The governor's office is asking the state Legislature for $1.2 million to bail the State Fair out of debt in this year's budget proposal.
The state holds $770,000 in debt on the fair. By law the state may not make payments on an account that it cannot meet, so after funds dried up and the fair received additional vouchers to be paid, state Auditor Rich Sattgast stopped paying bills at the end of October.
The fair also ran up deficits in 2001 and 2002, but both those years the state Legislature jumped in to pay most of the difference.
Since 1996 revenues from fair vendors have declined by 33 percent. In 2000, the state began to hold the fair in July, rather than its traditional weeklong run ending Labor Day, to avoid a scheduling conflict with the beginning of the school year. That led to a major drop in fair attendance, even though attendance this year was up 3 percent.

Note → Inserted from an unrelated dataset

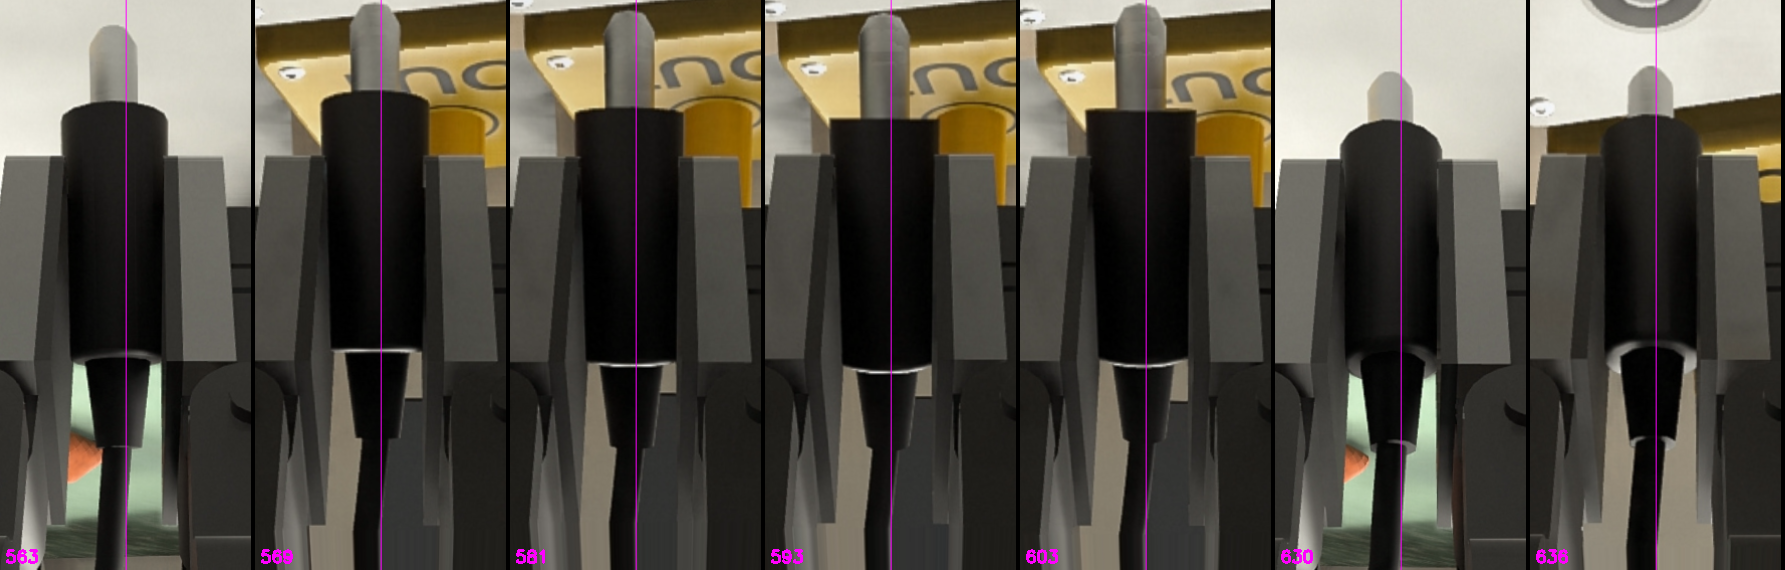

In 2003 the Legislature took authority over the fair from an appointed commission and gave it to Agriculture Secretary Larry Gabriel. Officials plan to move the fair back to its traditional dates in 2004 in an effort to revive the event. Gabriel also has plans to use the fairgrounds for other events, such as auto racing, to increase revenues throughout the year.
Meanwhile, some legislators have suggested abandoning the traditional fair and using one of the regional fairs in Sioux Falls or Rapid City, which are self-supporting, as the state fair.